Recuerdos dieciocheros
Nelson Retamales Tirado
Se nos viene el dieciocho, y basta decirlo sin más, para comprender que estamos hablando del dieciocho de septiembre, fecha en que se conmemora la instalación de la Primera Junta Nacional de Gobierno que abre el camino para muestra independencia nacional. De aquello, han pasado 216 años y, hasta el día de hoy, se celebra con verdadera devoción y patriotismo. Desde luego, es una fecha esperada y que significa unión de nuestra nacionalidad, por sobre pequeñeces de cualquier tipo, incluidas las políticas.
Pero la vida ha cambiado, la modernidad nos ha alejado de nuestras raíces, de nuestras verdaderas tradiciones y solo van quedando, para el rescate, la empanada, el vino tinto y uno que otro volantín meciéndose en el aire, todavía limpio, de Melipilla.
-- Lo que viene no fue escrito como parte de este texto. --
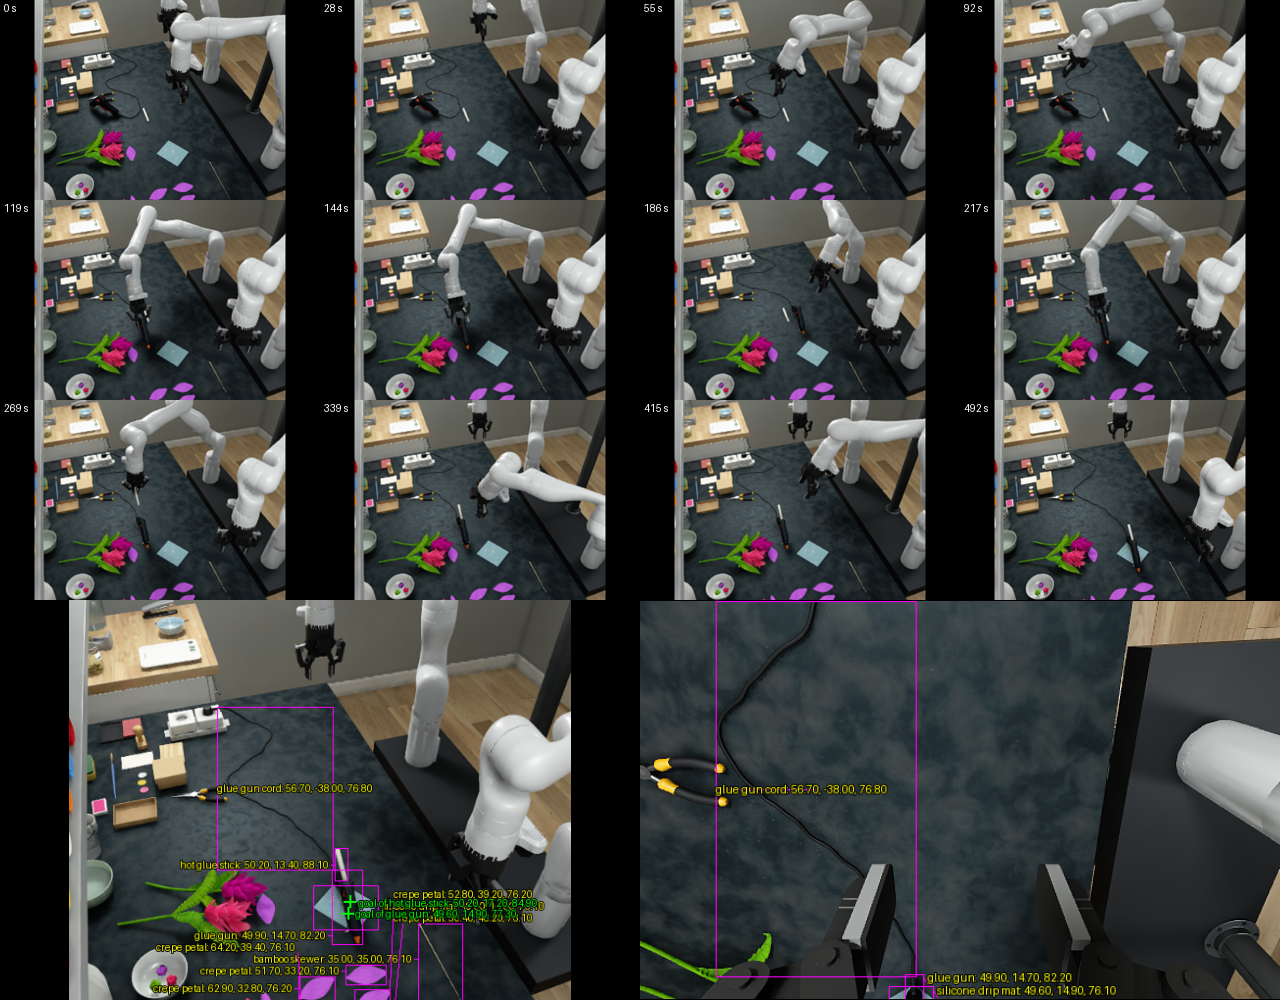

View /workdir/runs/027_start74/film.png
La Medialuna de Melipilla, que albergara grandes competencias de rodeo y un Campeonato Nacional de Básquetbol, ya no existe y se echa de menos, porque era el epicentro de las celebraciones patrias ya que, hacía de punto de atracción para las muchas ramadas que se instalaban ordenadamente en la ex cancha Medialuna, donde también abundaban las chicherías y las fritanguerías que acercaban los precios a los miles de melipillanos que acudían al sector, mientras otros entraban a las fondas a comer, beber y bailar.
Al otro lado del camino a Huilco, el Cerro de la Cruz acogía a quienes encumbraban volantines en sus reñidas competencias o “comisiones” mientras la familia, sentada en el suelo, sobre un paño, disfrutaba un pícnic, y los chicos buscaban la forma de cómo llegar a “las pailas”, a recoger los volantines que los mandaban cortados.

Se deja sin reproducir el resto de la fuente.